Cumston Hall | |
Location: | 796 Main St., Monmouth, Maine |
Coordinates: | 44.2411°N -70.0344°W |
Built: | 1899-1900 |
Architect: | Harry Hayman Cochrane |
Architecture: | Romanesque Revival |
Added: | August 14, 1973 |
Refnum: | 73000130 |
Cumston Hall is a historic community building at 796 Main Street in downtown Monmouth, Maine. Built in 1900, it is one of the most flamboyant examples of wooden Romanesque Revival architecture to be found in a small-town setting in the entire state. It was a gift to the town of Dr. Charles M. Cumston, and presently houses the local public library and local theatrical companies. It was listed on the National Register of Historic Places in 1973.
Cumston Hall stands prominently in the village of Monmouth, on the east side of Main Street (Maine State Route 132), opposite its junction with Blue Road. It is a large two-story wood-frame structure, with a hip roof, clapboard siding, and granite foundation. A square tower, about 70feet in height, projects from the front right corner, rising to a pyramidal roof with small corner turrets. The exterior is festooned with applied woodwork, with grouped round columns supporting an arcaded ground floor. Upper floor windows consists of paired round-arch windows, with a Palladian-style three part window in a gabled projecting section above the main entrance.

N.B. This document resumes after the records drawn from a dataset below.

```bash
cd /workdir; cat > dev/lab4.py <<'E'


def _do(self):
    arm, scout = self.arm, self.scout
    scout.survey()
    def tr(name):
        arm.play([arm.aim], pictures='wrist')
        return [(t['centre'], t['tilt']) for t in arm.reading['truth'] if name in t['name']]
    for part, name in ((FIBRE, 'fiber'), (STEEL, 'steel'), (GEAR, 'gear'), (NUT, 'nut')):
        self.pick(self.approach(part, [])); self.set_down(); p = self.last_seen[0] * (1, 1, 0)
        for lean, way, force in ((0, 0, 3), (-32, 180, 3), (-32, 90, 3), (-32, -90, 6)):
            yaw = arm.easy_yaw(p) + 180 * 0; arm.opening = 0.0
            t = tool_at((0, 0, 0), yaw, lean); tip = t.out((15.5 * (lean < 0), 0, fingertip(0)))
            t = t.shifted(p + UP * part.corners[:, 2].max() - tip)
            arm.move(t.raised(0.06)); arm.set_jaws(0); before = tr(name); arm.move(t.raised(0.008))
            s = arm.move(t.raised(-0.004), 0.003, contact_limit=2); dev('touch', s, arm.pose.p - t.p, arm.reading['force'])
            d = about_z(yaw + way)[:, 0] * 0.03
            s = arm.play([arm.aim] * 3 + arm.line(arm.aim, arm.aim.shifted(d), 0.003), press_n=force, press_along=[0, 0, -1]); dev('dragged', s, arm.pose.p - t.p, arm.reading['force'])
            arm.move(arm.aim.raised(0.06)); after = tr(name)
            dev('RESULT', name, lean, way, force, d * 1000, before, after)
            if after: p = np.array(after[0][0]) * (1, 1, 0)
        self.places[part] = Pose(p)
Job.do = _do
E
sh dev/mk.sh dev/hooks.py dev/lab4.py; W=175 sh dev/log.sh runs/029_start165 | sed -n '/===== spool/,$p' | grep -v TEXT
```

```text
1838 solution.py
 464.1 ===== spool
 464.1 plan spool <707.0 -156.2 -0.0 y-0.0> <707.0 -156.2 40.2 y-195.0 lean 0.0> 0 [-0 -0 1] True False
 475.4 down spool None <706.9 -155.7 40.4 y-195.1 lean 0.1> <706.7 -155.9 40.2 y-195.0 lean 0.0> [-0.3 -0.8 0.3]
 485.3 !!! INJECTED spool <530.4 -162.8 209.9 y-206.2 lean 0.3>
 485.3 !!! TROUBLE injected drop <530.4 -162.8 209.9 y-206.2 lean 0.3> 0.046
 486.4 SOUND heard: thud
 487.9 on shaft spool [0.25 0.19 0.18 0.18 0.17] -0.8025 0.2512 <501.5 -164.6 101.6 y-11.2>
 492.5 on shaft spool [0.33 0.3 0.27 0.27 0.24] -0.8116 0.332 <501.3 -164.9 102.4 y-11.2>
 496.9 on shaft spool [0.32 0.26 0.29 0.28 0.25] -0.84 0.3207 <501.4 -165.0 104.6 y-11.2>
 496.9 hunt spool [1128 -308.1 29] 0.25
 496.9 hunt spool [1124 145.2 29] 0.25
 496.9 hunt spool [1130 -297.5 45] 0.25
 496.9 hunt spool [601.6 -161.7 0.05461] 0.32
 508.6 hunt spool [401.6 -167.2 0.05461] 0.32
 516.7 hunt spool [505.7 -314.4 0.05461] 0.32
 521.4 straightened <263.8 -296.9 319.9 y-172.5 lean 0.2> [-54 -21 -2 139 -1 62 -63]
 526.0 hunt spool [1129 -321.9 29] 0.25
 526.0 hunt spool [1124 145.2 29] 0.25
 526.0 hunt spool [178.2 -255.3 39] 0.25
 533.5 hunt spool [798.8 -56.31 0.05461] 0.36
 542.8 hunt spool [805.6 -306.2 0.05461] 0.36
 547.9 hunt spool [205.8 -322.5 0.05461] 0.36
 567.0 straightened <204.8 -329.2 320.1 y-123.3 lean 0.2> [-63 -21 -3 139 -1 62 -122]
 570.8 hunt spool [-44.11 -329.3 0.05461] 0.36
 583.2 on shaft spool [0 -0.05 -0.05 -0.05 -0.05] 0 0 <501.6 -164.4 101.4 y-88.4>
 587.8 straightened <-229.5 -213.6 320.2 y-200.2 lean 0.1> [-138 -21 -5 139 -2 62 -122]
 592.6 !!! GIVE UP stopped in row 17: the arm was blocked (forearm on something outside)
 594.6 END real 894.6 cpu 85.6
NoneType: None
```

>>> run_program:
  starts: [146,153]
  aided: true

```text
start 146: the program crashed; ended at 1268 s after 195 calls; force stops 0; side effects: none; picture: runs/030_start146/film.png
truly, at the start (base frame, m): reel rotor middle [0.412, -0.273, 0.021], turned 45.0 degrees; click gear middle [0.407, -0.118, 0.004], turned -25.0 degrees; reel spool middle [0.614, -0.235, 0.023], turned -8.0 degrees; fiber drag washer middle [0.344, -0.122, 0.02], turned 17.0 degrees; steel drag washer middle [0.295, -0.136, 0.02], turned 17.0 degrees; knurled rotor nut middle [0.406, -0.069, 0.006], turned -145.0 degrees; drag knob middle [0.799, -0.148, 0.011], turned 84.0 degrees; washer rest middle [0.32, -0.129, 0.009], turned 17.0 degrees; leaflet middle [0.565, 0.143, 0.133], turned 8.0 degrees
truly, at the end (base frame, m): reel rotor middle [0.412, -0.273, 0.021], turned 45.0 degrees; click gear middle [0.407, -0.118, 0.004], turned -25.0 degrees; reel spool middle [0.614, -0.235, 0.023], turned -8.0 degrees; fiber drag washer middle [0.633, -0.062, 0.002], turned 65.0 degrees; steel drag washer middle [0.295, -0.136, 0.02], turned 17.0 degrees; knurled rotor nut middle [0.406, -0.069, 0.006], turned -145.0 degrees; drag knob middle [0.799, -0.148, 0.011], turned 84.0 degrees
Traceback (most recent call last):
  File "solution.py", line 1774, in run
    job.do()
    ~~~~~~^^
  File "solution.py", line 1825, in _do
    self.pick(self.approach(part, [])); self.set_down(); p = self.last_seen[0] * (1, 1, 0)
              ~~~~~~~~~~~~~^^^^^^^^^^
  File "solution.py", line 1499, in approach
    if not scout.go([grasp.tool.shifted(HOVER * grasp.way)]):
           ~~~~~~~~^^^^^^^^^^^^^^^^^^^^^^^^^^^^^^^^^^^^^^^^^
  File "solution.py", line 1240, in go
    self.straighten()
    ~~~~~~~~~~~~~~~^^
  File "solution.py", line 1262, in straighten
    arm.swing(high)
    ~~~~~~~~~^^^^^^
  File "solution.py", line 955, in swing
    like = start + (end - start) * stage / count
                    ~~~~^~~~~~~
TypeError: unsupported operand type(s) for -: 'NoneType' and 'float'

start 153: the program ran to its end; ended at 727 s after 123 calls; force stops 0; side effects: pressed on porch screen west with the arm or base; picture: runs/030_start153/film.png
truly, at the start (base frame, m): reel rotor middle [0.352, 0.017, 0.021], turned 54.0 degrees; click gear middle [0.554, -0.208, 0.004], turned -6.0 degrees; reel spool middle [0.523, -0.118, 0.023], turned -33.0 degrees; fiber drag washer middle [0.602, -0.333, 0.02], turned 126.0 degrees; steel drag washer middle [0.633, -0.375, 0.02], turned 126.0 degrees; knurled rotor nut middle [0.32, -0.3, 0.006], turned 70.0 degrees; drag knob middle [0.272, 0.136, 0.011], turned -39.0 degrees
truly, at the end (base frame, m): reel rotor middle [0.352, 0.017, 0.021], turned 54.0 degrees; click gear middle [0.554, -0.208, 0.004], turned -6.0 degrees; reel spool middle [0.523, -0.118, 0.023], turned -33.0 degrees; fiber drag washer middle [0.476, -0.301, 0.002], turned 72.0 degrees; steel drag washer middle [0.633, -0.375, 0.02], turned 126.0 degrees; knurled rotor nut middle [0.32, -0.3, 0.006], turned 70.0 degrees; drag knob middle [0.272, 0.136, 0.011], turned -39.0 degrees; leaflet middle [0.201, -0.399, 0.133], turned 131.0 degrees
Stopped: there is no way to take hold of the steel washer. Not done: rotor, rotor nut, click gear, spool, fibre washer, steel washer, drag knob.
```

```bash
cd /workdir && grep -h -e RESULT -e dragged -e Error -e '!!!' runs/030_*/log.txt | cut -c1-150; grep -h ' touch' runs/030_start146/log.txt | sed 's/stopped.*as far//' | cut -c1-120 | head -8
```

Cumston Hall was completed in 1900 and is named in honor of Dr. Charles M. Cumston, a former headmaster at the English High School in Boston, who gave the Romanesque Revival and Queen Anne style building to Monmouth equipped with a library and auditorium. Cumston chose Harry Hayman Cochrane (1860–1946), a muralist who went to school in Monmouth, to design and decorate it. Cochrane's work is most noted in the cherubic portraits that adorn the ceiling and the intricate hand-molded plaster work that frames the walls, boxes, and proscenium arch of the stage.[1]
Today, Cumston Hall is the home of the Cumston Public library, the Theater at Monmouth, Monmouth Community Players, and many local activities. The theatrical productions staged here are a draw for people living outside of Monmouth to come and see this landmark.